Tous ce que vous avez toujours voulu savoir sur…le sperme et la morbidité

La qualité du sperme peut être appréciée de manière qualitative et quantitative. Ce fluide biologique, pour être d’un genre particulier, n’en possède pas moins quelques points communs avec les autres fluides de l’organisme. Sa composition est notamment un reflet de la spermatogenèse qui est elle-même liée à une multitude de paramètres et de régulations physiologiques. La teneur en spermatozoïdes dépend de facteurs tout aussi multiples, mais ce paramètre aisément mesurable est indéniablement corrélé à l’état biologique de l’individu, voire à son état de santé. D’ailleurs, il s’agirait, selon certaines sources et hypothèses, d’un marqueur biologique de la morbidité, voire de la mortalité à long terme, encore que rares soient les études consacrées à ce sujet qui suscite un intérêt épidémiologique des plus modérés.

Une étude prospective réalisée au sein du centre hospitalier de Frederiksberg (Danemark) s’est néanmoins penchée sur la question. Elle a reposé sur un registre, en l’occurrence le Danish National Patient Registry qui a permis de suivre une cohorte de 5 370 hommes inclus entre 1977 et 2010, alors qu’ils avaient consulté pour bilan d’une stérilité. Le suivi a porté sur 4 712 d’entre eux, jusqu’à leur décès ou encore la fin de l’étude. Une classification a été établie en fonction des hospitalisations et de leurs motifs, ainsi que des pathologies suivantes : maladie cardiovasculaire (MCV), diabète, cancer du testicule ou de la prostate.

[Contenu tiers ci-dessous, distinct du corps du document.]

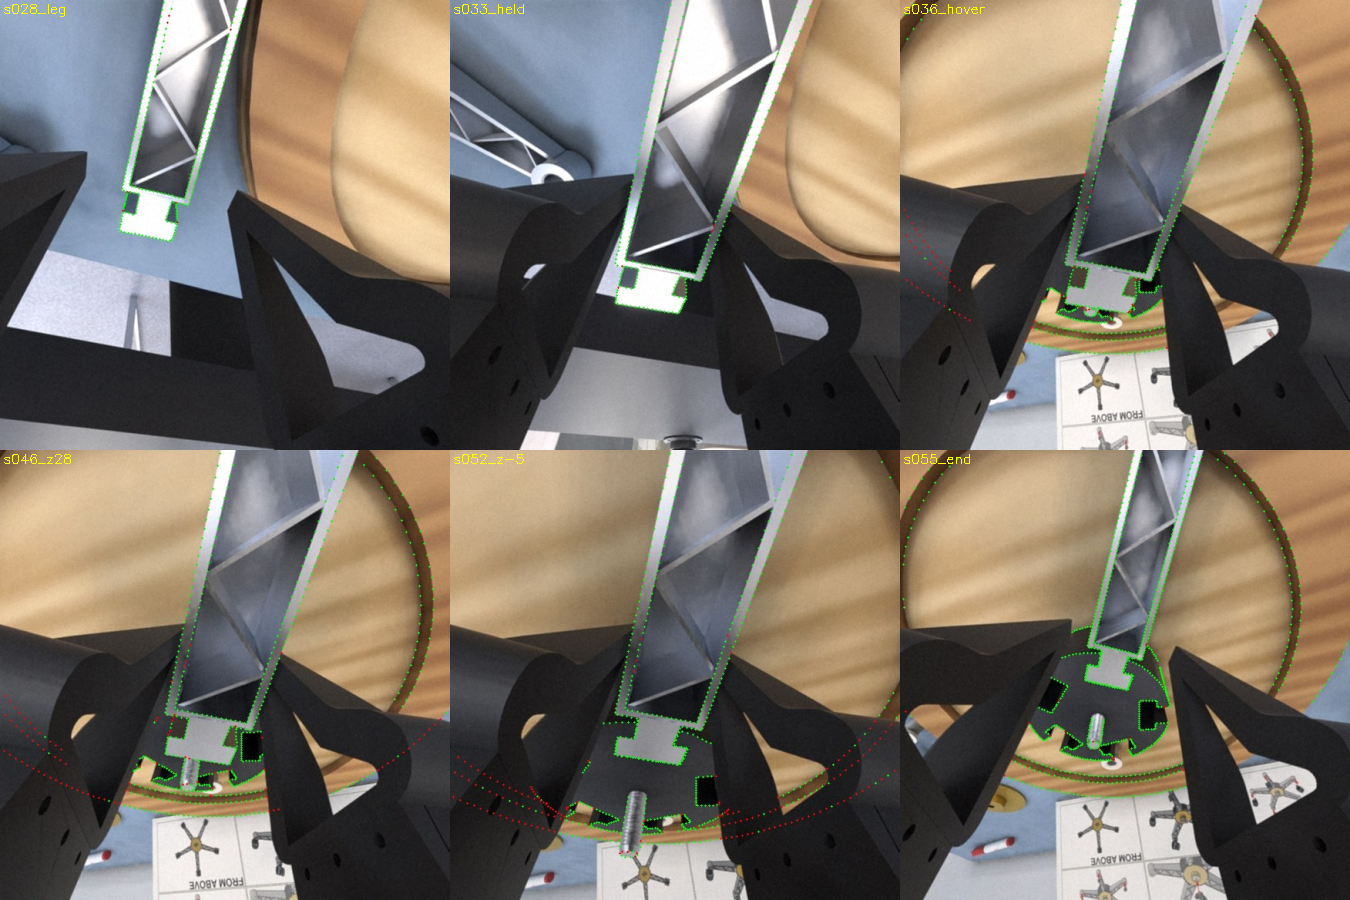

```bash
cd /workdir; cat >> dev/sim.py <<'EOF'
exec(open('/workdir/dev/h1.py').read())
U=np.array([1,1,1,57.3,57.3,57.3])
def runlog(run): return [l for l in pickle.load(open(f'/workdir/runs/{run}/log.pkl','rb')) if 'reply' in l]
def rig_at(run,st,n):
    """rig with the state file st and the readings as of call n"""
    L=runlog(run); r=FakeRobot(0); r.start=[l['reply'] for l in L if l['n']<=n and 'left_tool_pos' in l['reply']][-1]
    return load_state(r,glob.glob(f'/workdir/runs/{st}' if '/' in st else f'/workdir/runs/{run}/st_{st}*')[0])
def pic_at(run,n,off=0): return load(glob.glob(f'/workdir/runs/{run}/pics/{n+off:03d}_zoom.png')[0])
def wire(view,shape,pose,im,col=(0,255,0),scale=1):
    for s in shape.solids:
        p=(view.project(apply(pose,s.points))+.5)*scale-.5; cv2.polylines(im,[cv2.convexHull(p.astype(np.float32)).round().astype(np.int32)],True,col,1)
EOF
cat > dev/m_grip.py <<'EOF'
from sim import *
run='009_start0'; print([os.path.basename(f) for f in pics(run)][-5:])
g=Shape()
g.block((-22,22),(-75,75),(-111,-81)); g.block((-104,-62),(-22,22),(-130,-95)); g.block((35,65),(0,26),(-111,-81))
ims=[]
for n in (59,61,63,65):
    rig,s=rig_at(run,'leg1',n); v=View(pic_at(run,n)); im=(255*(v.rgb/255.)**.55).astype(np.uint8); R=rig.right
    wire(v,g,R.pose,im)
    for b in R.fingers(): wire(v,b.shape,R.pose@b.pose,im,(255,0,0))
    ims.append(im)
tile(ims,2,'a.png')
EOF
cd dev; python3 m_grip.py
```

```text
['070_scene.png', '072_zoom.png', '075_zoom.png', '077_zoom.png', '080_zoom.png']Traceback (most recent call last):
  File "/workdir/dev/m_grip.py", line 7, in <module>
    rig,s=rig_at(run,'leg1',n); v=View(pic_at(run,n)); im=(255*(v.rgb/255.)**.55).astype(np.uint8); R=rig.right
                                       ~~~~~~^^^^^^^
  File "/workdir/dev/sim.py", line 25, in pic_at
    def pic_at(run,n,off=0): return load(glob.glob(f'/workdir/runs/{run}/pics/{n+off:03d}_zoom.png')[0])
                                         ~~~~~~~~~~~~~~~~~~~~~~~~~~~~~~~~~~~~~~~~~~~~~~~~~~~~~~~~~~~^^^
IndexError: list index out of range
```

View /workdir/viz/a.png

Moins d’hospitalisations à venir avec un spermogramme de qualité !

Une association a été établie entre une concentration de spermatozoïdes < 15 millions/ml et le risque d’hospitalisations, soit un hazard ratio (HR) estimé à 1,5 (intervalle de confiance à 95 %, IC, 1,4-1,6), comparativement aux valeurs > 40 millions/ml. Une relation similaire a été mise en évidence pour le risque d’hospitalisation pour MCV ou diabète, avec un RR là aussi estimé à 1,4 (IC, 1,2-1,6). La probabilité d’une hospitalisation s’est également avérée plus élevée en cas de faible mobilité des spermatozoïdes ou encore d’un nombre total réduit dans l’éjaculat. Les concentrations particulièrement élevées de spermatozoïdes, de l’ordre de 195 à 200 millions/ml, sont également de bon aloi, puisqu’elles ont été associées à une première hospitalisation bien plus tardive, soit 7 ans plus tard en moyenne versus les faibles teneurs en spermatozoïdes (< 0,5 millions/ml).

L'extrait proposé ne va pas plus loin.